The third kind of moral hazard consists of physicians, clinics, labs, and hospitals profiting from provider moral hazard by carrying out more services than insured patients really need. It is providers, not patients, who generate most of the medical bills sent to insurers. Provider moral hazard lies behind efforts to induce insured patients to want or “need” more tests and procedures. High-margin testing and elective surgery especially benefit providers. While both patients and insurers depend on providers as the experts to determine which services and claims are valid and legitimate, there seems no limit to the upward spiral of provider moral hazard.

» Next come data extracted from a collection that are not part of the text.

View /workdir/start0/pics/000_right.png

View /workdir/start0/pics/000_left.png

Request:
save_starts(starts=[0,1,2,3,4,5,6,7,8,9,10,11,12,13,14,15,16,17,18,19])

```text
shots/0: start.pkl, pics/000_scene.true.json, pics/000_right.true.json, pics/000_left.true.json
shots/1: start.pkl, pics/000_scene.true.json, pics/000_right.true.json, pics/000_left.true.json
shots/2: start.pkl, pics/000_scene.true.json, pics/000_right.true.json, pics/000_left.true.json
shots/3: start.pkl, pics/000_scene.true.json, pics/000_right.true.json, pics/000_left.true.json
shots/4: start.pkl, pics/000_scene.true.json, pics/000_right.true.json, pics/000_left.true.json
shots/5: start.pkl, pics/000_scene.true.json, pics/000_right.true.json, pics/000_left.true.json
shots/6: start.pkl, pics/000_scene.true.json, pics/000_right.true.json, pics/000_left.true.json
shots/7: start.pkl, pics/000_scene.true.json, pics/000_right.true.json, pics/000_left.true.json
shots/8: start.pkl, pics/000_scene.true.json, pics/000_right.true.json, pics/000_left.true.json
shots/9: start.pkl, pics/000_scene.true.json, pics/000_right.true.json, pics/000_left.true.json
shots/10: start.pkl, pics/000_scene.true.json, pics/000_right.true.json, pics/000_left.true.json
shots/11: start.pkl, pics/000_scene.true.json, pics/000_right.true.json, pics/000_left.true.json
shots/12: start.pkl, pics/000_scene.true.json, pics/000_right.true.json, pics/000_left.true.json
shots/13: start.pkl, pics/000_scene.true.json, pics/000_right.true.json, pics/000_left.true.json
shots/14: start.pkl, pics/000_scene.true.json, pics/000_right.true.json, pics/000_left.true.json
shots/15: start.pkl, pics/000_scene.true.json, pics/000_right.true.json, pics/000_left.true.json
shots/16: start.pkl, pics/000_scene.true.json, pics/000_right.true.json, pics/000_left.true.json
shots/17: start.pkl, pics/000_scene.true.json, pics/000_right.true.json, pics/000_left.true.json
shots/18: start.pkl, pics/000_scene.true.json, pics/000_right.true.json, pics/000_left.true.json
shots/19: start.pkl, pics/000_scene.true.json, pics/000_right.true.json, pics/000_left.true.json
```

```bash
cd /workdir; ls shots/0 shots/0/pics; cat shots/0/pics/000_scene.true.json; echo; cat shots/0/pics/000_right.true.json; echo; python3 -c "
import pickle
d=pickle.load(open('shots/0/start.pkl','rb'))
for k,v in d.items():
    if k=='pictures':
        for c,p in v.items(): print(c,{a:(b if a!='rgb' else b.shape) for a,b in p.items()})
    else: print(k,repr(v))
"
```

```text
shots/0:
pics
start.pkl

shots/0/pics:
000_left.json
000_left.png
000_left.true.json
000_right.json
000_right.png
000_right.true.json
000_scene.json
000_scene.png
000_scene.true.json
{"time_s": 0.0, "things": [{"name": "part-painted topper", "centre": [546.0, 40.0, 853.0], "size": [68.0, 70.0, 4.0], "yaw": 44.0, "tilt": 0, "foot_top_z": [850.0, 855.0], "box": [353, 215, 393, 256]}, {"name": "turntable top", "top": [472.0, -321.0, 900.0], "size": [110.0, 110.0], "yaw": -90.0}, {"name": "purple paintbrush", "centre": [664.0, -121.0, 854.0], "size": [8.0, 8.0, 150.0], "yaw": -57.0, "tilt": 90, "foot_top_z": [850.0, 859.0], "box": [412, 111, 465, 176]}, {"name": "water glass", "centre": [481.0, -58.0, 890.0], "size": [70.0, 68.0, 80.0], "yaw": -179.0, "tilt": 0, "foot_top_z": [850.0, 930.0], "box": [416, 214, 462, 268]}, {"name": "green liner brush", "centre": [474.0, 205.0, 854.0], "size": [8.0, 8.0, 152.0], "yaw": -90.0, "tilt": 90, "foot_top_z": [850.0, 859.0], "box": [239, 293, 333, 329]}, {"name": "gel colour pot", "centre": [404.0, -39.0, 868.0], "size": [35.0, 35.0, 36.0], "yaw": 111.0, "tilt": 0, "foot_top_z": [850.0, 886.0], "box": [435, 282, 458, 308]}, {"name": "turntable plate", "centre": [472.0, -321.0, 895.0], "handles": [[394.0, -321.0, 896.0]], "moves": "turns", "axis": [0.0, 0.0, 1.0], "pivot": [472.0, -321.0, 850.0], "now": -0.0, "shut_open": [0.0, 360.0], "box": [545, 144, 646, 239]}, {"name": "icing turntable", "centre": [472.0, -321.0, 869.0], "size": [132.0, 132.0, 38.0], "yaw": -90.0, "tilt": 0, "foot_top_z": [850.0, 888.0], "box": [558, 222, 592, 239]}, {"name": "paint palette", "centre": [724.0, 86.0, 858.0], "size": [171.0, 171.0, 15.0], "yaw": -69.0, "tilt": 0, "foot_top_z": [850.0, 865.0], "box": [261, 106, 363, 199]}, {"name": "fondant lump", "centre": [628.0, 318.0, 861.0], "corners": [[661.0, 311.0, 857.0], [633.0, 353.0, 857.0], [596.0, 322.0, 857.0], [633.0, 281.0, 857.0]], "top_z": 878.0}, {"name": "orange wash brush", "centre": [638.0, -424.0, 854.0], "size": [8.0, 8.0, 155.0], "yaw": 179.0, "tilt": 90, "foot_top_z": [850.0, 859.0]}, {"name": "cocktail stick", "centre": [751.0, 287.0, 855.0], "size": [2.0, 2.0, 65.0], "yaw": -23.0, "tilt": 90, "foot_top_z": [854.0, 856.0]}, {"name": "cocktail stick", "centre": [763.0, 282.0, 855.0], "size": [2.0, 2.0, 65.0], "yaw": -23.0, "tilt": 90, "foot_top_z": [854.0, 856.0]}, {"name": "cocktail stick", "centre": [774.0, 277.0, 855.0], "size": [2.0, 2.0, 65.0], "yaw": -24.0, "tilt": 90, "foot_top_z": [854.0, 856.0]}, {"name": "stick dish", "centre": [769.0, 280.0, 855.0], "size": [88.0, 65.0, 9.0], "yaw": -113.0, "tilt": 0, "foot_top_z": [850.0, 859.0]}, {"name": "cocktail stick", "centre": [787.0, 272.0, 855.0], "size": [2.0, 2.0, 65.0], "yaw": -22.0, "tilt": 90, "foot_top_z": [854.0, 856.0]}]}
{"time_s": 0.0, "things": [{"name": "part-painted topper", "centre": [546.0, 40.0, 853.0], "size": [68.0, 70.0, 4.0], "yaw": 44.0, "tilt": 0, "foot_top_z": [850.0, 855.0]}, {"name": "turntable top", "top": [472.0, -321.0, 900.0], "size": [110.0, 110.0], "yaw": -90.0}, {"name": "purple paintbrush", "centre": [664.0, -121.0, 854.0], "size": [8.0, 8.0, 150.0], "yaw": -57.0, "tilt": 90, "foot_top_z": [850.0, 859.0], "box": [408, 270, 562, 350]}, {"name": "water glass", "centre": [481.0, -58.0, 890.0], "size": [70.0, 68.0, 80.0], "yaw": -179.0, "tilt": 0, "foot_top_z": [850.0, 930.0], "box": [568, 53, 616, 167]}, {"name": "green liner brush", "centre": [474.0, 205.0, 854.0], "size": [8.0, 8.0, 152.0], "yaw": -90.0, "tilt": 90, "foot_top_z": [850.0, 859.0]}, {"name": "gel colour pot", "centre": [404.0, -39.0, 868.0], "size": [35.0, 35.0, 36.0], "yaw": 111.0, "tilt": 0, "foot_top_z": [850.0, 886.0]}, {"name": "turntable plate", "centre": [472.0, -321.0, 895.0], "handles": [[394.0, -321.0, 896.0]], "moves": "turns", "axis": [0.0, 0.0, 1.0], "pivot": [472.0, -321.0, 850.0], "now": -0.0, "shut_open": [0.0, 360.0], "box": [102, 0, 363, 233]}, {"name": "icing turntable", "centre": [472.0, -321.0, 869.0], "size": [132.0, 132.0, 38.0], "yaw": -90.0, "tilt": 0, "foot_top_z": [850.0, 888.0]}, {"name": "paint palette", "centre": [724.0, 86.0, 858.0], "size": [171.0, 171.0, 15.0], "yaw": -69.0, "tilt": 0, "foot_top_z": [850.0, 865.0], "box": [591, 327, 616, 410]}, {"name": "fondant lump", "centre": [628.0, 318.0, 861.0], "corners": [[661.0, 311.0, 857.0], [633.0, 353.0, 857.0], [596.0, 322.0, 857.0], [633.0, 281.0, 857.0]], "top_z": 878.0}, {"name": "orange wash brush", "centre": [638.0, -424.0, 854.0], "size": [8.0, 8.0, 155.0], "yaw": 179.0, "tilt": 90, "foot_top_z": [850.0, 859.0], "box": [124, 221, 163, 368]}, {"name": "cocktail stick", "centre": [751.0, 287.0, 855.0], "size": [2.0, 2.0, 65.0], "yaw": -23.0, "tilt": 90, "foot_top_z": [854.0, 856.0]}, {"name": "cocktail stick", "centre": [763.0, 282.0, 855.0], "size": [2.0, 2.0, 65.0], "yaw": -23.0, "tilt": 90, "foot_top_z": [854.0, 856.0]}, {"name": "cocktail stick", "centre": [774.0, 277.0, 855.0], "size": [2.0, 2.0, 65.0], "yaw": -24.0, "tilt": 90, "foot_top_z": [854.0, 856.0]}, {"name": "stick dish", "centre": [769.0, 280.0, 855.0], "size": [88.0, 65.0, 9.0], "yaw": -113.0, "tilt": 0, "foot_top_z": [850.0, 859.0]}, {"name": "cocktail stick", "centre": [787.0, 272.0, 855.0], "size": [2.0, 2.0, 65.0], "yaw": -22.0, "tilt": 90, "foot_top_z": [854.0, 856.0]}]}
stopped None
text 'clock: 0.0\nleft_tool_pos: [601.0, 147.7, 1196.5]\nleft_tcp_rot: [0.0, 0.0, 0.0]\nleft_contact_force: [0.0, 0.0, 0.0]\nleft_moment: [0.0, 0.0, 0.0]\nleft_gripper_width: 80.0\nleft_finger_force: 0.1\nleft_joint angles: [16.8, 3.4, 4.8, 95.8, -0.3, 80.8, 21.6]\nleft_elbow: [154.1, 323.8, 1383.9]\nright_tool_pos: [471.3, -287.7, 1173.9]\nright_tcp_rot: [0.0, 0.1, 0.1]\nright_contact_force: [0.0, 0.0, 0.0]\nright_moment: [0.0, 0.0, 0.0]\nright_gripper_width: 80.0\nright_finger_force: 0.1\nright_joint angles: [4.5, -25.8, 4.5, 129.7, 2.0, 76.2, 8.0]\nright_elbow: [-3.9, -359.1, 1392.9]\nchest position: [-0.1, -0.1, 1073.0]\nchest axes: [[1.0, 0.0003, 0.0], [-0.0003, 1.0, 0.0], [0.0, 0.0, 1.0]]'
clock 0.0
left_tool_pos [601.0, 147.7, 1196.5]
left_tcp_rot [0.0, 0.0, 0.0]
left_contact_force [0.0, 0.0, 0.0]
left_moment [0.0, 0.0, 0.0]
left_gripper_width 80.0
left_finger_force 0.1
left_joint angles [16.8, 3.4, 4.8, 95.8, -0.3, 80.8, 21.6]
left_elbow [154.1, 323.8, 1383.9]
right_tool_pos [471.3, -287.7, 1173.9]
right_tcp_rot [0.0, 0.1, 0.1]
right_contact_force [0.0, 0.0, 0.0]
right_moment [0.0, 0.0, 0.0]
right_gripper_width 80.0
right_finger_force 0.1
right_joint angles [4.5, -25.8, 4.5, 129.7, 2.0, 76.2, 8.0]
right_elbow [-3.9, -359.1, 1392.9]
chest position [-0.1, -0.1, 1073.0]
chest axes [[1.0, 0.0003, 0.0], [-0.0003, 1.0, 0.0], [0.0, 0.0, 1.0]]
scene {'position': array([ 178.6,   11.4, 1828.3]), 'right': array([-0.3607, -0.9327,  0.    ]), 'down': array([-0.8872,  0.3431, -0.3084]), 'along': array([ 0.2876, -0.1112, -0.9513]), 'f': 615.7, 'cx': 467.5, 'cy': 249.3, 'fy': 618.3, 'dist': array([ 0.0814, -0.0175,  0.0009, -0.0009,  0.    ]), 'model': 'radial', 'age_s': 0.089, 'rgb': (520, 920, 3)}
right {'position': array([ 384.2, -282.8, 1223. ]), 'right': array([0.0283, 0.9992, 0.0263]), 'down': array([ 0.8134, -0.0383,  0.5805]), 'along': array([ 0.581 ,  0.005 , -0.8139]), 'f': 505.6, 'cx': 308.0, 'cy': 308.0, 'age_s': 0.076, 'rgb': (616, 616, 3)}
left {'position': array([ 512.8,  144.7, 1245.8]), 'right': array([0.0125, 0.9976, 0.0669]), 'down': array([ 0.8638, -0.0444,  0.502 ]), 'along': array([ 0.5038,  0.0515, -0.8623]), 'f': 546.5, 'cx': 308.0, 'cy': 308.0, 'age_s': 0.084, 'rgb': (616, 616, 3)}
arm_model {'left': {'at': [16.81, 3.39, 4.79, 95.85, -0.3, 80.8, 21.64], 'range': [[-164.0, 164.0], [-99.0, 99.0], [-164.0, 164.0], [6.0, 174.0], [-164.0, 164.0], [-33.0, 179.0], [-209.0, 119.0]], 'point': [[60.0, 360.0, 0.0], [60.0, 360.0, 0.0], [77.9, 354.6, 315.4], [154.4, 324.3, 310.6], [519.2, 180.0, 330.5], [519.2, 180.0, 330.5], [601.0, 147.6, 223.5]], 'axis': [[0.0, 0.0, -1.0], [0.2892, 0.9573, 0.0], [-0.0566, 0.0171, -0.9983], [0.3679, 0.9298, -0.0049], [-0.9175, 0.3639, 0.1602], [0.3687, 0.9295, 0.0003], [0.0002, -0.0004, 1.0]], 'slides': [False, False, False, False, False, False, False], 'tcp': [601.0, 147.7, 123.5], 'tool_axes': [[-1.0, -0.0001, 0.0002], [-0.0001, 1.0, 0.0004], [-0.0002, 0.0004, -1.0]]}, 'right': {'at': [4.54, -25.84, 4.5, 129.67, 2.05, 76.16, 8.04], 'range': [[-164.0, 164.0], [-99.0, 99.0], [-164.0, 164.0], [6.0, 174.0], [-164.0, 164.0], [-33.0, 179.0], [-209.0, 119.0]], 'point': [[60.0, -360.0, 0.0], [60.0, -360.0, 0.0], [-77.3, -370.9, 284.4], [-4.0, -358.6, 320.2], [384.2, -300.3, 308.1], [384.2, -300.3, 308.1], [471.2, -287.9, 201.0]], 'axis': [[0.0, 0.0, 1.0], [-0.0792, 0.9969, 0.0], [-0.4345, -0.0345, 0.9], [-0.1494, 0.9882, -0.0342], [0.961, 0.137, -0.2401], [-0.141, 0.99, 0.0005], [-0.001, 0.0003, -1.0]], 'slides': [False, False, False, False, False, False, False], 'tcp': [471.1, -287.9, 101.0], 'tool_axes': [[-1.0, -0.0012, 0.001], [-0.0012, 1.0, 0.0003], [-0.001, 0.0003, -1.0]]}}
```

In sum, of the three moral hazards in health insurance, the consequences of incentives faced by patients seem least substantial and are offset by the uncompensated pain, suffering, anxiety, and trouble of seeking care. More substantial are the incentives and profits built into insurer and provider forms of moral hazard. If we want to rein in spiraling medical costs, the proven best way is to have integrated universal health care insurance and service protocols, as found in countries like The Netherlands or Germany. Some moral hazard would remain, but much less. 

Donald W. Light, Visitor (2020) in the School of Social Science, is Professor of Psychiatry and Comparative Health Policy at Rowan University School of Osteopathic Medicine. At the Institute, Light explored how states, as protectors and promoters of the public’s health, interacted with pharmaceutical companies to develop vaccines against the coronavirus pandemic. As a sociologist, Light first participated in social science seminars at IAS when Clifford Geertz invited him in 1973. He found the emphasis on theory and “the usefulness of ‘useless’ knowledge” inspiring and has tried to contribute to it since.

1. A. Finkelstein, K. J. Arrow, J. Gruber, J. E. Stiglitz, Moral Hazard in Health Insurance. (Columbia University Press, New York, 2015).

2. T. Baker, “On the Genealogy of Moral Hazard,” Texas Law Review 75, 237–292 (1996).

3. V. Zelizer, Morals and Markets: The Development of Life Insurance in the United States. (Columbia University Press, New York, 1979).

4. M. V. Pauly, “The Economics of Moral Hazard: Comment,” American Economic Review 58, 531–537 (1968).

5. D. Stone, “Moral Hazard,” Journal of Health Politics, Policy and Law 36, 886-896 (2011).

6. J. A. Nyman, “Is ‘Moral Hazard’ Inefficient? The Policy Implications of a New Theory,” Health Affairs 23, 194–199 (2004).

7. E. C. Schneider, D. O. Sarnak, D. Squires, A. Shah, M. M. Doty, “Mirror, Mirror 2017: International Comparison Reflects Flaws and Opportunities for Better U.S. Health Care,” (Commonwealth Fund, New York, 2017).